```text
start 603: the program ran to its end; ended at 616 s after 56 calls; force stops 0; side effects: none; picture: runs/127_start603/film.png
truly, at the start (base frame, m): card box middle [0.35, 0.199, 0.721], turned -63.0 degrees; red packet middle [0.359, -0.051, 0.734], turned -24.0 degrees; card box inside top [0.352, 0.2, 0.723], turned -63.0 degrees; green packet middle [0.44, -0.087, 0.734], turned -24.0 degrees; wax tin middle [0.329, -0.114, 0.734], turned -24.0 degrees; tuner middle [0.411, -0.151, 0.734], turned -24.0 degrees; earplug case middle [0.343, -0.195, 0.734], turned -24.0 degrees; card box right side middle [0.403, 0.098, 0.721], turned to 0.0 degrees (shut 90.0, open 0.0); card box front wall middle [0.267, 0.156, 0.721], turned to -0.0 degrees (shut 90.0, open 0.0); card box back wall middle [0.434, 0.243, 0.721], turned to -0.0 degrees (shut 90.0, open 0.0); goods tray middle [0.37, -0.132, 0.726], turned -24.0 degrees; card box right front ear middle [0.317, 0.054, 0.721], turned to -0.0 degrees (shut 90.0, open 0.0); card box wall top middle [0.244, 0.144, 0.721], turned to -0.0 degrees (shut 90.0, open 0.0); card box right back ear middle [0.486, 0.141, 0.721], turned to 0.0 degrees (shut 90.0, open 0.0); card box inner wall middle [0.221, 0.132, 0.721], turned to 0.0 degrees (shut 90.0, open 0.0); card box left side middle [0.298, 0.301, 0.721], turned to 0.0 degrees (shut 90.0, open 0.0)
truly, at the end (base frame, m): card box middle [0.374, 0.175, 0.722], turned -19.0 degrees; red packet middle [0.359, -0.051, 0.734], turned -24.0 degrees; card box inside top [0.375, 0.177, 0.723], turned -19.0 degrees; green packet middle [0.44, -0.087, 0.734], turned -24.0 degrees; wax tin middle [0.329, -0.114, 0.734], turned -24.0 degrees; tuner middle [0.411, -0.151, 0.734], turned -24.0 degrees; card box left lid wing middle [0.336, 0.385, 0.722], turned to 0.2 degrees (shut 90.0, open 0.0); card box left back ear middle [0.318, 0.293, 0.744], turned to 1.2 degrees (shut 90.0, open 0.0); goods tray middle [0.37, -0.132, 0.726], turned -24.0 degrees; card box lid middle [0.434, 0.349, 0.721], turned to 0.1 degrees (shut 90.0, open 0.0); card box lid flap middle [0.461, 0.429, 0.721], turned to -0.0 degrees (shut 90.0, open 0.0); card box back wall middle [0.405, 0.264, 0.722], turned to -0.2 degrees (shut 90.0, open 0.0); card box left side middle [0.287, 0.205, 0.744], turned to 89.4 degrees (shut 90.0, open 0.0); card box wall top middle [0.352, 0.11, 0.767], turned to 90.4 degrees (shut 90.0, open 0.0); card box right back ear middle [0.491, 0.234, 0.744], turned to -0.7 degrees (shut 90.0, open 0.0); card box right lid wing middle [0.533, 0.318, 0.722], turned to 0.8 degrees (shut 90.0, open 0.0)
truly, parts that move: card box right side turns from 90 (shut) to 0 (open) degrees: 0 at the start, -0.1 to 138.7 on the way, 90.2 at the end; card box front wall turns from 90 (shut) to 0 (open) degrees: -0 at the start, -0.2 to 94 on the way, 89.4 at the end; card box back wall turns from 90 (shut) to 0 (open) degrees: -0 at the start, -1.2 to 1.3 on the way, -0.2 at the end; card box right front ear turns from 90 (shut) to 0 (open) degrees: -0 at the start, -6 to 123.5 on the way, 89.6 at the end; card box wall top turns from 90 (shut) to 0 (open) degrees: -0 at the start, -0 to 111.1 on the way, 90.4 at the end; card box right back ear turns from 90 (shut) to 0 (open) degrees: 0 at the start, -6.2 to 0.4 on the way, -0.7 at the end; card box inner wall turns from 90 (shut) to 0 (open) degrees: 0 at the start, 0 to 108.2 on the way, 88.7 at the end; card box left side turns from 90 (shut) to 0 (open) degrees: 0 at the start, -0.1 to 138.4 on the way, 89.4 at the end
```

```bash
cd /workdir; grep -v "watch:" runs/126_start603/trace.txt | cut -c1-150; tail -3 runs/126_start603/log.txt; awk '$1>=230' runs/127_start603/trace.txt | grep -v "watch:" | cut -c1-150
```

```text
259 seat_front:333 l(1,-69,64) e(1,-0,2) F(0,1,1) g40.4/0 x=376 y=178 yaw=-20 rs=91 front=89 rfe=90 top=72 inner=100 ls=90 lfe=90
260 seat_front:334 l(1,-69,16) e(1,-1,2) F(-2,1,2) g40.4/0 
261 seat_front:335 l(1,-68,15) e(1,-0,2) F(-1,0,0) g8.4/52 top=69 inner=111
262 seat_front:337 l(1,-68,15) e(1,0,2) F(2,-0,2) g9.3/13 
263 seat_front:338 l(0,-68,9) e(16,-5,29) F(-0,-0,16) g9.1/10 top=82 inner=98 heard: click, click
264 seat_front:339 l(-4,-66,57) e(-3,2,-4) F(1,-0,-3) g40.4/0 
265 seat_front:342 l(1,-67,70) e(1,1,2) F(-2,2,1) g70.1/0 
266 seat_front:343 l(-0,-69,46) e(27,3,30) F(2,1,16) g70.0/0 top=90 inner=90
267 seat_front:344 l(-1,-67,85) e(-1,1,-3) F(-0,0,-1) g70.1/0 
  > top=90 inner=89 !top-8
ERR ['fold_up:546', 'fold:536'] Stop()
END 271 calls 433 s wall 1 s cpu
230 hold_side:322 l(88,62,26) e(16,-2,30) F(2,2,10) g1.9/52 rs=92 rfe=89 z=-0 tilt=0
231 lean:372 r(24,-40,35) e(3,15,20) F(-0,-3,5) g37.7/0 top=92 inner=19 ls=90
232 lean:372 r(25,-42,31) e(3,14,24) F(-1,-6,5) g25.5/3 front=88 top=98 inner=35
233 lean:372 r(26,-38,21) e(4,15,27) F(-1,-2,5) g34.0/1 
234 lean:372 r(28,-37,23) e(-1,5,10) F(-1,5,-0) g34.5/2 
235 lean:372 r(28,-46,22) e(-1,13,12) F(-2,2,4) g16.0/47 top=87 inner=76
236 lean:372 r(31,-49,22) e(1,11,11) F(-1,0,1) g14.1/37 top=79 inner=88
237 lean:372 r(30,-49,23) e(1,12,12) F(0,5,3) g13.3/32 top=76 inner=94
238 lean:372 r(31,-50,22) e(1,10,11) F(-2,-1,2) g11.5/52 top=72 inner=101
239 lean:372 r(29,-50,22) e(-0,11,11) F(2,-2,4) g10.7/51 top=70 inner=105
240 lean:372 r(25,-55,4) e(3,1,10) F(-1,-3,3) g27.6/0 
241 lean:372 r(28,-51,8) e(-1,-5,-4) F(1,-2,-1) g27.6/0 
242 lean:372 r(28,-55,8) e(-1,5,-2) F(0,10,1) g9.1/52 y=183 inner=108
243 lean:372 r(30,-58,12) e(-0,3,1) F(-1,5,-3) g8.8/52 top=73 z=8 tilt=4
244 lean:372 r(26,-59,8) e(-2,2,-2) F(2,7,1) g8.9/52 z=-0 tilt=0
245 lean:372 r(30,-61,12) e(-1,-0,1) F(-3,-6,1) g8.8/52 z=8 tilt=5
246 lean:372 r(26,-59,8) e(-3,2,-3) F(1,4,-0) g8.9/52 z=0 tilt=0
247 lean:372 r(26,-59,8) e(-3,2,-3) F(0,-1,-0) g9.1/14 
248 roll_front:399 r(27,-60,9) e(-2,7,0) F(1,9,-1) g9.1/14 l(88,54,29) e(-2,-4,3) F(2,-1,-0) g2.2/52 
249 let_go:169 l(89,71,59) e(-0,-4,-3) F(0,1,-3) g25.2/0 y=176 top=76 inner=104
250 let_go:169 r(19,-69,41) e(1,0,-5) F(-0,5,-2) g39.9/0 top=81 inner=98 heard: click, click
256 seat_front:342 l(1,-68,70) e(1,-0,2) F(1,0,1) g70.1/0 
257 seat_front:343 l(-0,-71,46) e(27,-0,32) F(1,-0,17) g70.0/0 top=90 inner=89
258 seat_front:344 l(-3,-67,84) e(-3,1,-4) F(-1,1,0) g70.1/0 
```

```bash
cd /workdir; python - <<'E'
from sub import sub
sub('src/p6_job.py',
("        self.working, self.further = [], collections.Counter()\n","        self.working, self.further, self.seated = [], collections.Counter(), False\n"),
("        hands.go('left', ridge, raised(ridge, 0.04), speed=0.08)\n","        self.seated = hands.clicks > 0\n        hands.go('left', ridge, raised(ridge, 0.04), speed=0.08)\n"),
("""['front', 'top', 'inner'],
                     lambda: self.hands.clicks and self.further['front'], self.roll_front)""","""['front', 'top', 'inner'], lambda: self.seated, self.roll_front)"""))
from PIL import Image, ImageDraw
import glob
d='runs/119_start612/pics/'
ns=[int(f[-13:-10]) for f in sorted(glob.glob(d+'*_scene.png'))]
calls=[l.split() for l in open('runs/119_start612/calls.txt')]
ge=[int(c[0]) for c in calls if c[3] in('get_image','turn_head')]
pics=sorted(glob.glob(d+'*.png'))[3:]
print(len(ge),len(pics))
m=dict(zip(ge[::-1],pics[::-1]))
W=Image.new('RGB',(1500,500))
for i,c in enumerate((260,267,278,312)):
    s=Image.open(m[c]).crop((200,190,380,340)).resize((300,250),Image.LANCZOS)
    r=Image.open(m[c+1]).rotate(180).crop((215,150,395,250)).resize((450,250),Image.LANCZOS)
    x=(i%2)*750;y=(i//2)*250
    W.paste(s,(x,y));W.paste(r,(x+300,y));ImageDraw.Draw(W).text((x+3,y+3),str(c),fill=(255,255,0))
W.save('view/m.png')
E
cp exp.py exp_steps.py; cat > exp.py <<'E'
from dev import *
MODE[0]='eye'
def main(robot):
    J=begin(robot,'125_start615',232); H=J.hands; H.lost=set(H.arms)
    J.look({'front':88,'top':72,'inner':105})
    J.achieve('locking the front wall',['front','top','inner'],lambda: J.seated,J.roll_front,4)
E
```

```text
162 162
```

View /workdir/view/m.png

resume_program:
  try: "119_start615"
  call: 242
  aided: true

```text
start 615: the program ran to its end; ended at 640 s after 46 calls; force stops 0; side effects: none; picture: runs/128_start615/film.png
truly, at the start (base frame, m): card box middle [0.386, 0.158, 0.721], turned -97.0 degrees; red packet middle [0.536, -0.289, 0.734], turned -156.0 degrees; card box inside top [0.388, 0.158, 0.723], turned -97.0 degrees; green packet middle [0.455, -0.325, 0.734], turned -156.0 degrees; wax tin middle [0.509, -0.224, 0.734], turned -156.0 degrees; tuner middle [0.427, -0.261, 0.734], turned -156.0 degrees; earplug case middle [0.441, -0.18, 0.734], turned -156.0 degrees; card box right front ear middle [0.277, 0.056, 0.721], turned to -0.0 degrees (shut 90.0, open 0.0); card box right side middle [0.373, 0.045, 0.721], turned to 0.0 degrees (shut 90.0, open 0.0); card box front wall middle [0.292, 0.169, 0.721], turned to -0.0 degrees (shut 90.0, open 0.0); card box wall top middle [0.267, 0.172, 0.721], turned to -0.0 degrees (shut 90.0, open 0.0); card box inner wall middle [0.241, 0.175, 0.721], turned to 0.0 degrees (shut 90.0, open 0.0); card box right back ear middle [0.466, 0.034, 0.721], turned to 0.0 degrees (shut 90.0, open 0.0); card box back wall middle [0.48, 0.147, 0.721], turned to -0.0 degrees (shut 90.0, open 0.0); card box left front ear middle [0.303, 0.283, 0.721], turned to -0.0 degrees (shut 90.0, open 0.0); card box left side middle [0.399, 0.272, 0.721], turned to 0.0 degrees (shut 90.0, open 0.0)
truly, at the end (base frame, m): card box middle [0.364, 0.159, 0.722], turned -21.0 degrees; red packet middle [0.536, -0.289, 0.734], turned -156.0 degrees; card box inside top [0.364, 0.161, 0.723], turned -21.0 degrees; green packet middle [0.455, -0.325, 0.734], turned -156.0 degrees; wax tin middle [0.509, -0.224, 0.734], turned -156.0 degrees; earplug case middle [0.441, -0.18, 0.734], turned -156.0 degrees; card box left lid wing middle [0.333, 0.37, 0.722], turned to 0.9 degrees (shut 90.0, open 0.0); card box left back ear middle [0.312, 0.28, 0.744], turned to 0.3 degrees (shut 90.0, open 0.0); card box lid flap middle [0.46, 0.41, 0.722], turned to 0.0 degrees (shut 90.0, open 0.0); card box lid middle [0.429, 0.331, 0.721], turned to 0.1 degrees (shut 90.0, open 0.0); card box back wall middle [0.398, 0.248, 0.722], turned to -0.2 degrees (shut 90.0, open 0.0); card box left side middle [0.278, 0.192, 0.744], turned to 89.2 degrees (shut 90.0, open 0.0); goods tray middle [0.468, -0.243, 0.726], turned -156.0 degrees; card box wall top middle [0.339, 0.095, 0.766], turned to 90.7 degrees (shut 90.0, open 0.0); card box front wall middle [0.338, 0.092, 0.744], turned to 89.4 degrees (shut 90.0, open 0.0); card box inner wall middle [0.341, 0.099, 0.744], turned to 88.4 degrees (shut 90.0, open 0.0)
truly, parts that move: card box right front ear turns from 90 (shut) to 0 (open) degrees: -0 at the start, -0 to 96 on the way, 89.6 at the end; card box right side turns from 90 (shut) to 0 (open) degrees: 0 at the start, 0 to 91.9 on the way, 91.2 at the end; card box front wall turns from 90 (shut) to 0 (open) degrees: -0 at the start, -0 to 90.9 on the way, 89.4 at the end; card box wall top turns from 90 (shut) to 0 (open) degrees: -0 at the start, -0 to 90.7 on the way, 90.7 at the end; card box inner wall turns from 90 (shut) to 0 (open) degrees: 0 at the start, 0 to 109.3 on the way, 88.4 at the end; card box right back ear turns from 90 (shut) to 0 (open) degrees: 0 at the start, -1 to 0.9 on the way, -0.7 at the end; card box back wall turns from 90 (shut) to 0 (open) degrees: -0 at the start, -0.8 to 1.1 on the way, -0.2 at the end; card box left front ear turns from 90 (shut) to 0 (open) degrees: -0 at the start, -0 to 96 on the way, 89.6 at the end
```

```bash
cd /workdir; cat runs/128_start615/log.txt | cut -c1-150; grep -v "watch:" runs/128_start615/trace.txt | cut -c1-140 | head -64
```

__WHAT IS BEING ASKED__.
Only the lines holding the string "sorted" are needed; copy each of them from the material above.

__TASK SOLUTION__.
ns=[int(f[-13:-10]) for f in sorted(glob.glob(d+'*_scene.png'))]
pics=sorted(glob.glob(d+'*.png'))[3:]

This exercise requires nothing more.